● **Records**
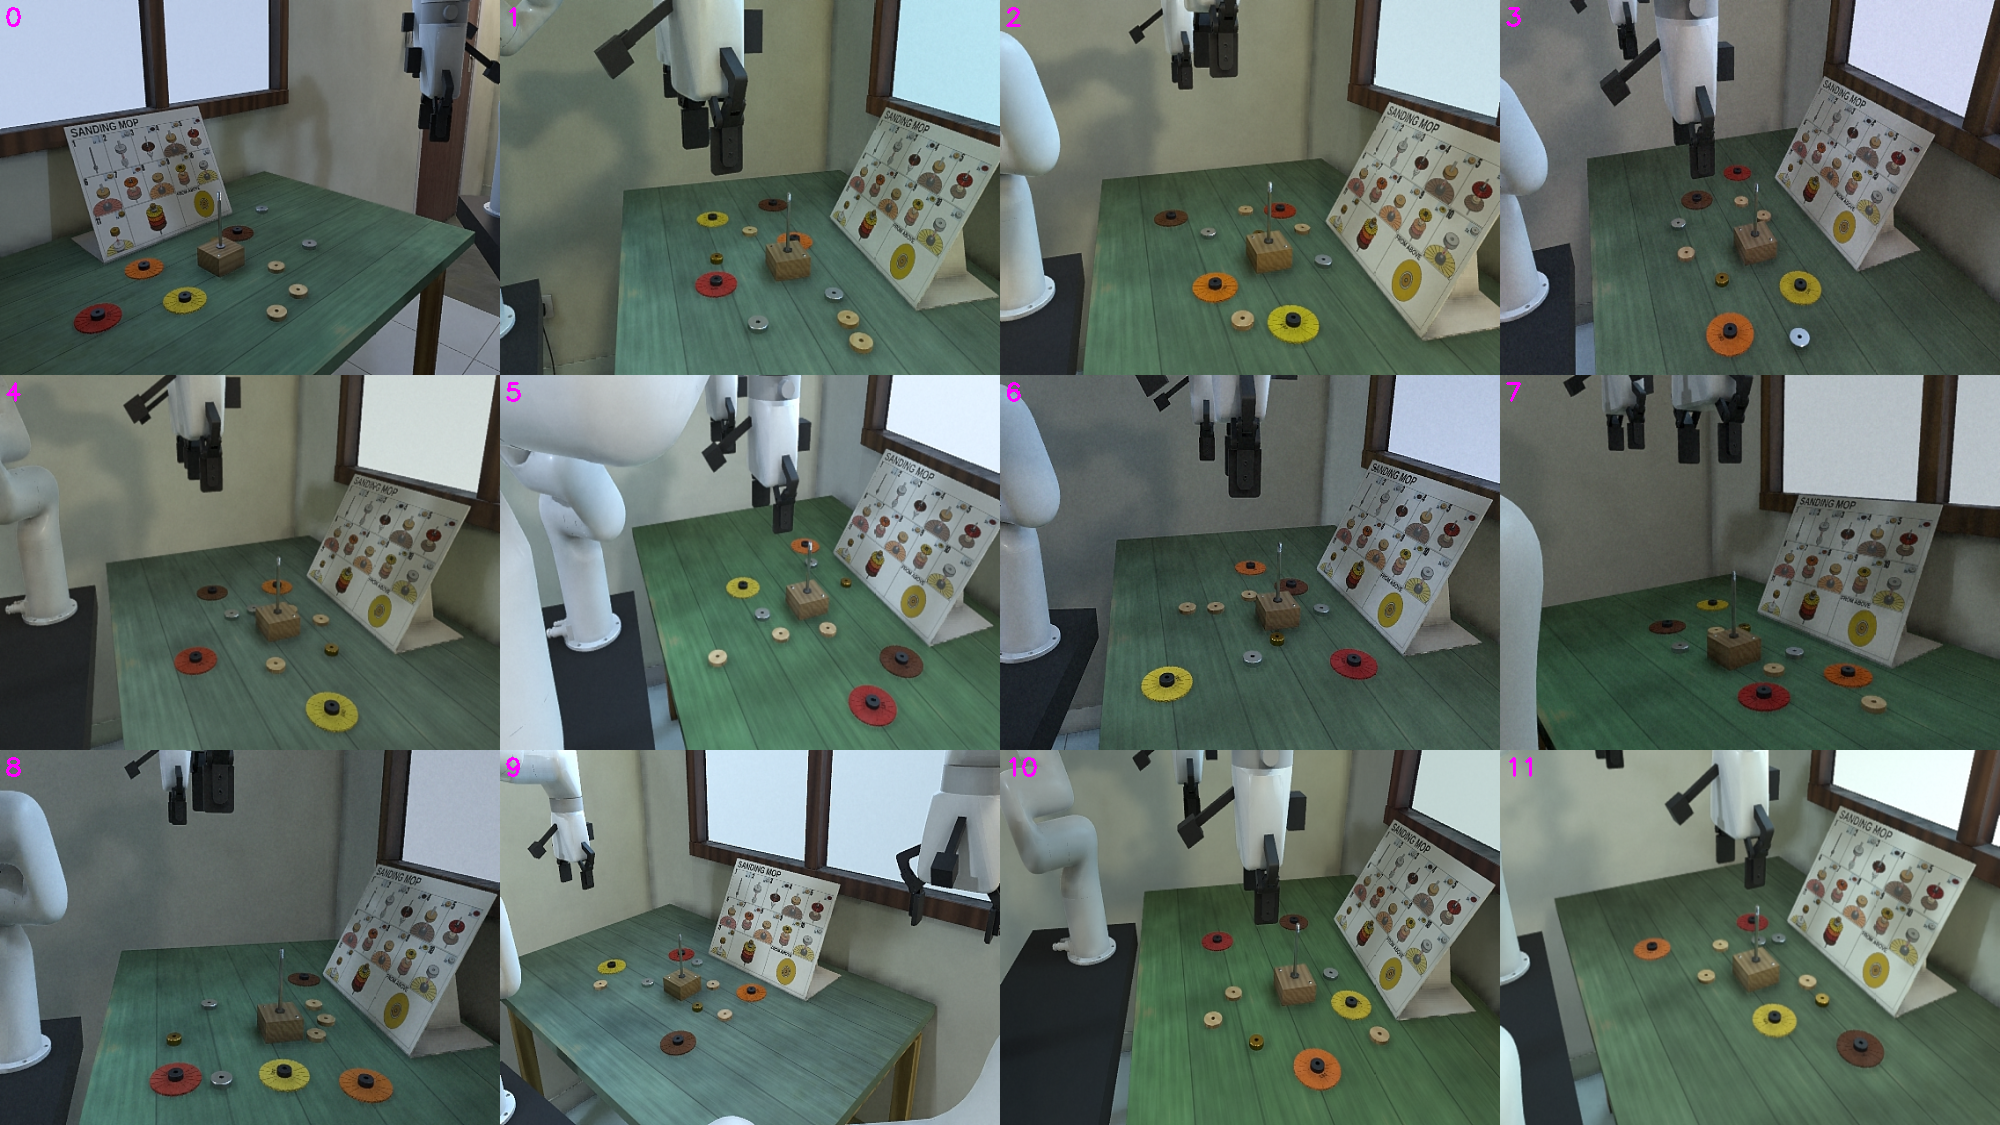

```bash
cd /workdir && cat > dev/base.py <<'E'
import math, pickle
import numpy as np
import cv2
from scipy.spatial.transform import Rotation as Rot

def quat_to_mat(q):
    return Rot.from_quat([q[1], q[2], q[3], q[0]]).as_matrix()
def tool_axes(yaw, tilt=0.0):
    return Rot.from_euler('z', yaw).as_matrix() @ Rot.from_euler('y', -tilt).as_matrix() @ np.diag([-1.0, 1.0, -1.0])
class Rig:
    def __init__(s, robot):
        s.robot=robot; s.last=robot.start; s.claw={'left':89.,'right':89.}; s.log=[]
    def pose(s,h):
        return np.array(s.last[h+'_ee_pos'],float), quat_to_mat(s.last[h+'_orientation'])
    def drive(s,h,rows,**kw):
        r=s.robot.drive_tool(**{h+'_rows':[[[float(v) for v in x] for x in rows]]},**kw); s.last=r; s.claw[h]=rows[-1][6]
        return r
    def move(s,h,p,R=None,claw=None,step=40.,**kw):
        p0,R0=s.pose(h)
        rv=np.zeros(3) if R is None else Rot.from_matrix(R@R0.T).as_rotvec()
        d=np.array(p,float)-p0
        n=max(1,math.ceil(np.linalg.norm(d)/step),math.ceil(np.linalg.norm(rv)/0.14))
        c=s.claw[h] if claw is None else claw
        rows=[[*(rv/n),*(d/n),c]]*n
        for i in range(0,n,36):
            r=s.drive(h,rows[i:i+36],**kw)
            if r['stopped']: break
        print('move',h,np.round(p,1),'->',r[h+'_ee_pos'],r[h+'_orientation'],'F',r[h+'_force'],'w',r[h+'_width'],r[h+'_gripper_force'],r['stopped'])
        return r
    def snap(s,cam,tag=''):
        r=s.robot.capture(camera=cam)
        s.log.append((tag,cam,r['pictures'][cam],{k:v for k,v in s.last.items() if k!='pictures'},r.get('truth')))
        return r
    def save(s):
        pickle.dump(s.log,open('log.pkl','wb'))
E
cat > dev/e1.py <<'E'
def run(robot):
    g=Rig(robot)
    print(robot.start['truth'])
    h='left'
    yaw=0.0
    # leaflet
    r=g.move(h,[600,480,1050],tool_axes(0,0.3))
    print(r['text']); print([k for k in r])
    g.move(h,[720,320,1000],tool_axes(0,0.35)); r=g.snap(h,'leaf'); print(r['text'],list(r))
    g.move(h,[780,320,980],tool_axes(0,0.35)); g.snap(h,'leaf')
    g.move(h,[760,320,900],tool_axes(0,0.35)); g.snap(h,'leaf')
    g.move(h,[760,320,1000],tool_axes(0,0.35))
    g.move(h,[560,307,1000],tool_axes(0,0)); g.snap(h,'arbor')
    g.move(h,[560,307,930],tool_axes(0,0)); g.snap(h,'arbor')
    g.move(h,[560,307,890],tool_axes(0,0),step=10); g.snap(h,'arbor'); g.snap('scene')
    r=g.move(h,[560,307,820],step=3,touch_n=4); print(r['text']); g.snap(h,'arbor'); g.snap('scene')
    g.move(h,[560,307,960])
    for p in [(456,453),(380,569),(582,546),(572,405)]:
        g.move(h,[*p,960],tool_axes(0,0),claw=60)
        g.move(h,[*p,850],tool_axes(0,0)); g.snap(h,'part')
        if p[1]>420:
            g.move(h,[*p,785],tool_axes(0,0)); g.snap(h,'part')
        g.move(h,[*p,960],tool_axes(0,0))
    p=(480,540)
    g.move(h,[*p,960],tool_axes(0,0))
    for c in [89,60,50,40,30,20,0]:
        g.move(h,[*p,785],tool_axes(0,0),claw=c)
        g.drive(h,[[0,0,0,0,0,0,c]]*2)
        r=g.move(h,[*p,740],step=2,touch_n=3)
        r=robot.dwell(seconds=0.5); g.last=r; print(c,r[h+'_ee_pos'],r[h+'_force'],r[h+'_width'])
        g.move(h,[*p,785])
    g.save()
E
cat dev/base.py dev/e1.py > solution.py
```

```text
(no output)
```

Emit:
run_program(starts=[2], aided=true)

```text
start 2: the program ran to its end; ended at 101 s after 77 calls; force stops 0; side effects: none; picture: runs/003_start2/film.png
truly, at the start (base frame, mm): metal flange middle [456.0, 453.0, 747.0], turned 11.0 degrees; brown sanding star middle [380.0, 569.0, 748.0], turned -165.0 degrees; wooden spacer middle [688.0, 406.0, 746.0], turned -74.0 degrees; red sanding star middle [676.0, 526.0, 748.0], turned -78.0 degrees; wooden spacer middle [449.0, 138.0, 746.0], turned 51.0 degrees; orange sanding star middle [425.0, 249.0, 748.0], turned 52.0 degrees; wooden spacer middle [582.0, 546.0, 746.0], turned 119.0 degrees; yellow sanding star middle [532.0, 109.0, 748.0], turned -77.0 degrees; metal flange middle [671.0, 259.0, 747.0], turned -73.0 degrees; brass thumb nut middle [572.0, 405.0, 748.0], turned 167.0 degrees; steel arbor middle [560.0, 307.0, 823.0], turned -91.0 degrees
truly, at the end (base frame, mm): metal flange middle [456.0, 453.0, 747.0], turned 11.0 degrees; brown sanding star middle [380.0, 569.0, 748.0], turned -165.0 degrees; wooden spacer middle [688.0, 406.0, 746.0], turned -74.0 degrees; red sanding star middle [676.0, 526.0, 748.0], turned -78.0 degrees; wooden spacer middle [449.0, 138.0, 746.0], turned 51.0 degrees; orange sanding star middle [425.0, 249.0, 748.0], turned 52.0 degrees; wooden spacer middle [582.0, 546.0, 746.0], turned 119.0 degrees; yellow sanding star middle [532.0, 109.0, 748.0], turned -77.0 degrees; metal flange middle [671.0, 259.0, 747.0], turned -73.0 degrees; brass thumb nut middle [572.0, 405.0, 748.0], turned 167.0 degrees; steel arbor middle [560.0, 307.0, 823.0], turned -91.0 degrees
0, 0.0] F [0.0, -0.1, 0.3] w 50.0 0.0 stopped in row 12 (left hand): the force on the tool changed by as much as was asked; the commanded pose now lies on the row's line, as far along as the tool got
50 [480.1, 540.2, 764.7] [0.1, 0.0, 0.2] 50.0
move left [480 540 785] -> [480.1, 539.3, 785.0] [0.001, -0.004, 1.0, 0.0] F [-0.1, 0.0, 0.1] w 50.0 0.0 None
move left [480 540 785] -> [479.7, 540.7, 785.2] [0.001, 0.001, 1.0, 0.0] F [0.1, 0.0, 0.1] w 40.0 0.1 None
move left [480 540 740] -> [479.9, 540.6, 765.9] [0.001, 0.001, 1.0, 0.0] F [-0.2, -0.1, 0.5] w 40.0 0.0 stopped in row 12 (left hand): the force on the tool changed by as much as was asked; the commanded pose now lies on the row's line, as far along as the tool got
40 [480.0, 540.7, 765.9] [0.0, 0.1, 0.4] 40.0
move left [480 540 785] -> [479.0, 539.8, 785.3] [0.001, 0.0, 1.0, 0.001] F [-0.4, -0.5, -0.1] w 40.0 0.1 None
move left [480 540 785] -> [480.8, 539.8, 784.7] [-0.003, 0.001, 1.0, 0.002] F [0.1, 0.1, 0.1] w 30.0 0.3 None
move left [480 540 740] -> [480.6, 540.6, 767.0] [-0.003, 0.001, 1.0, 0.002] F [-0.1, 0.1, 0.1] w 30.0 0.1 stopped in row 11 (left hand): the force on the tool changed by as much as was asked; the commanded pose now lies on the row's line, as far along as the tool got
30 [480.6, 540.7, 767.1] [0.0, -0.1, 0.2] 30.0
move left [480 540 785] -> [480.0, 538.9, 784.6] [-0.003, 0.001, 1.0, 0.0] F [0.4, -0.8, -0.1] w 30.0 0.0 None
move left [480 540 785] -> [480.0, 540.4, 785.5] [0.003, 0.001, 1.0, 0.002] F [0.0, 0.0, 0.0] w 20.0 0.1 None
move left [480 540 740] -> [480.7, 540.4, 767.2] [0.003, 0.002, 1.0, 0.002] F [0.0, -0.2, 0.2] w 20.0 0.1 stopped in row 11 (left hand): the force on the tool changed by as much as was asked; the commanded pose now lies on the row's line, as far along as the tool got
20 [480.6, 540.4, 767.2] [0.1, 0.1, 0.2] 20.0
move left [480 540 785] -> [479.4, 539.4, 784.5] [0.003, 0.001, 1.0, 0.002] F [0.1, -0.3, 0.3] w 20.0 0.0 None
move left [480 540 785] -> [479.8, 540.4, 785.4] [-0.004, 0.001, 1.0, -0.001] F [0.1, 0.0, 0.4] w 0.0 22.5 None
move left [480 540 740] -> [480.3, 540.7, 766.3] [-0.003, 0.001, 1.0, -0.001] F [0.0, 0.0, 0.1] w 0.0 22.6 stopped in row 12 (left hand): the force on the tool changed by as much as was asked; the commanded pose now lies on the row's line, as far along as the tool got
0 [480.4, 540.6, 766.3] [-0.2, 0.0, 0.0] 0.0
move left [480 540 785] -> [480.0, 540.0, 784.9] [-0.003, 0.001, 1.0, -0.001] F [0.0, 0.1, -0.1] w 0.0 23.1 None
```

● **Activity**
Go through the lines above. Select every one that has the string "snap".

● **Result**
    def snap(s,cam,tag=''):
    g.move(h,[720,320,1000],tool_axes(0,0.35)); r=g.snap(h,'leaf'); print(r['text'],list(r))
    g.move(h,[780,320,980],tool_axes(0,0.35)); g.snap(h,'leaf')
    g.move(h,[760,320,900],tool_axes(0,0.35)); g.snap(h,'leaf')
    g.move(h,[560,307,1000],tool_axes(0,0)); g.snap(h,'arbor')
    g.move(h,[560,307,930],tool_axes(0,0)); g.snap(h,'arbor')
    g.move(h,[560,307,890],tool_axes(0,0),step=10); g.snap(h,'arbor'); g.snap('scene')
    r=g.move(h,[560,307,820],step=3,touch_n=4); print(r['text']); g.snap(h,'arbor'); g.snap('scene')
        g.move(h,[*p,850],tool_axes(0,0)); g.snap(h,'part')
            g.move(h,[*p,785],tool_axes(0,0)); g.snap(h,'part')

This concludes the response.